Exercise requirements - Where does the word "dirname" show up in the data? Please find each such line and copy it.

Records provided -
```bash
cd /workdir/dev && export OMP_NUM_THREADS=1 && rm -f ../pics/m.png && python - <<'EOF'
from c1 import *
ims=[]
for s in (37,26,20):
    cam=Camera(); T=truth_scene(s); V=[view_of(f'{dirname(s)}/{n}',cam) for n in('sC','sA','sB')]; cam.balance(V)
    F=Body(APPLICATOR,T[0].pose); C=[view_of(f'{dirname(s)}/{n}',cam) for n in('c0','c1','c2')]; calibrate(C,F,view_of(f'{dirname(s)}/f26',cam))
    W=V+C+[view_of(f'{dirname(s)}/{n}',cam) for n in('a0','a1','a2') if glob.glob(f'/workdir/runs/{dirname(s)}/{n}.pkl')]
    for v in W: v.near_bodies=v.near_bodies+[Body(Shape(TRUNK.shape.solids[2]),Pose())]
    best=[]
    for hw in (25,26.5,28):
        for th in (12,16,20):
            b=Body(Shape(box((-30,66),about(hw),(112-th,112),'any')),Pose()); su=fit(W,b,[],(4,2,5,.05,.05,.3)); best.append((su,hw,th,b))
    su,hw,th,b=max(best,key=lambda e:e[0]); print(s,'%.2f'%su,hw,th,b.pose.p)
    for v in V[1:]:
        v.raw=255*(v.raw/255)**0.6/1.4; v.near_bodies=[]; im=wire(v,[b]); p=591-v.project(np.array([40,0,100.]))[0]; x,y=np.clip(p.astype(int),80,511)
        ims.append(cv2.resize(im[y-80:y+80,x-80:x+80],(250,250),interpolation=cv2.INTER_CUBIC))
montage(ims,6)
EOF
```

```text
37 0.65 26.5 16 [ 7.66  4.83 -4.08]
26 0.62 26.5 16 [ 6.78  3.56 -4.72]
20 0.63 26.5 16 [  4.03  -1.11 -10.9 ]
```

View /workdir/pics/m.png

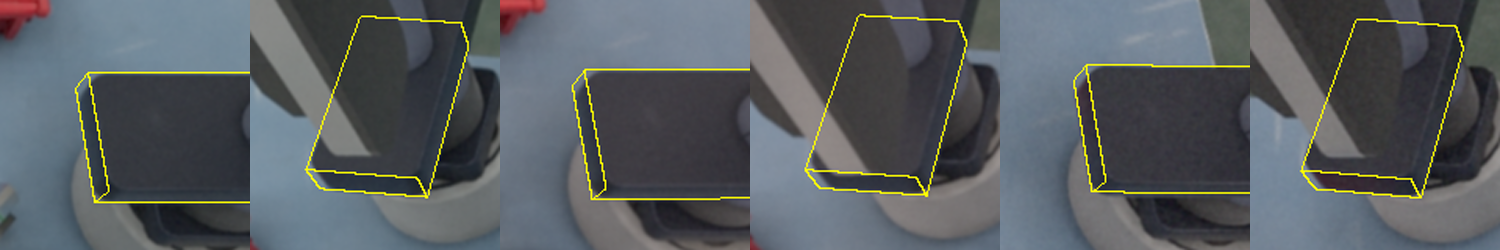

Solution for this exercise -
    cam=Camera(); T=truth_scene(s); V=[view_of(f'{dirname(s)}/{n}',cam) for n in('sC','sA','sB')]; cam.balance(V)
    F=Body(APPLICATOR,T[0].pose); C=[view_of(f'{dirname(s)}/{n}',cam) for n in('c0','c1','c2')]; calibrate(C,F,view_of(f'{dirname(s)}/f26',cam))
    W=V+C+[view_of(f'{dirname(s)}/{n}',cam) for n in('a0','a1','a2') if glob.glob(f'/workdir/runs/{dirname(s)}/{n}.pkl')]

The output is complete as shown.